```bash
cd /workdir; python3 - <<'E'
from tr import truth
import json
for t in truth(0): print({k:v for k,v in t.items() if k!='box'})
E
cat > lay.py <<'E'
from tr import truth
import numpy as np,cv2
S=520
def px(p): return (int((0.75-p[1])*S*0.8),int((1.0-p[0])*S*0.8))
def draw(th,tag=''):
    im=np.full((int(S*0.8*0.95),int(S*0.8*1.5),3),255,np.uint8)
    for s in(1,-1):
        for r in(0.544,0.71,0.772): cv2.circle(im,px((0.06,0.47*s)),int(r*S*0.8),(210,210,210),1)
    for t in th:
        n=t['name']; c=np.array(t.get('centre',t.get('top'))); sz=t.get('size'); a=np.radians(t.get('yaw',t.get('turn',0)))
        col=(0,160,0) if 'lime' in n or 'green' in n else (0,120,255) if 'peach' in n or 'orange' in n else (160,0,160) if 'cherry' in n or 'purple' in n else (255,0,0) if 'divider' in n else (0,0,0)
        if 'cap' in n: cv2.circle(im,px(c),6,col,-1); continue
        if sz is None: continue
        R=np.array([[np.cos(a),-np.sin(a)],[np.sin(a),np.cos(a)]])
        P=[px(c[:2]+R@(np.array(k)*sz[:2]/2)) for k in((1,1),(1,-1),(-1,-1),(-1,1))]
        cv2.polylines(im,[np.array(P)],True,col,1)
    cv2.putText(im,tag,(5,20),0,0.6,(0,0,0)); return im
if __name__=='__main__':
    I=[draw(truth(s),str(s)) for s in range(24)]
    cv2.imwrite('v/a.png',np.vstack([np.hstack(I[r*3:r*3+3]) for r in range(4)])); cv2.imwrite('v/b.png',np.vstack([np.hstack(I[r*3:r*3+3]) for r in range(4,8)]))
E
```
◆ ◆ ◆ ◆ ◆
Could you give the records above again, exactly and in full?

```bash
cd /workdir; python3 - <<'E'
from tr import truth
import json
for t in truth(0): print({k:v for k,v in t.items() if k!='box'})
E
cat > lay.py <<'E'
from tr import truth
import numpy as np,cv2
S=520
def px(p): return (int((0.75-p[1])*S*0.8),int((1.0-p[0])*S*0.8))
def draw(th,tag=''):
    im=np.full((int(S*0.8*0.95),int(S*0.8*1.5),3),255,np.uint8)
    for s in(1,-1):
        for r in(0.544,0.71,0.772): cv2.circle(im,px((0.06,0.47*s)),int(r*S*0.8),(210,210,210),1)
    for t in th:
        n=t['name']; c=np.array(t.get('centre',t.get('top'))); sz=t.get('size'); a=np.radians(t.get('yaw',t.get('turn',0)))
        col=(0,160,0) if 'lime' in n or 'green' in n else (0,120,255) if 'peach' in n or 'orange' in n else (160,0,160) if 'cherry' in n or 'purple' in n else (255,0,0) if 'divider' in n else (0,0,0)
        if 'cap' in n: cv2.circle(im,px(c),6,col,-1); continue
        if sz is None: continue
        R=np.array([[np.cos(a),-np.sin(a)],[np.sin(a),np.cos(a)]])
        P=[px(c[:2]+R@(np.array(k)*sz[:2]/2)) for k in((1,1),(1,-1),(-1,-1),(-1,1))]
        cv2.polylines(im,[np.array(P)],True,col,1)
    cv2.putText(im,tag,(5,20),0,0.6,(0,0,0)); return im
if __name__=='__main__':
    I=[draw(truth(s),str(s)) for s in range(24)]
    cv2.imwrite('v/a.png',np.vstack([np.hstack(I[r*3:r*3+3]) for r in range(4)])); cv2.imwrite('v/b.png',np.vstack([np.hstack(I[r*3:r*3+3]) for r in range(4,8)]))
E
```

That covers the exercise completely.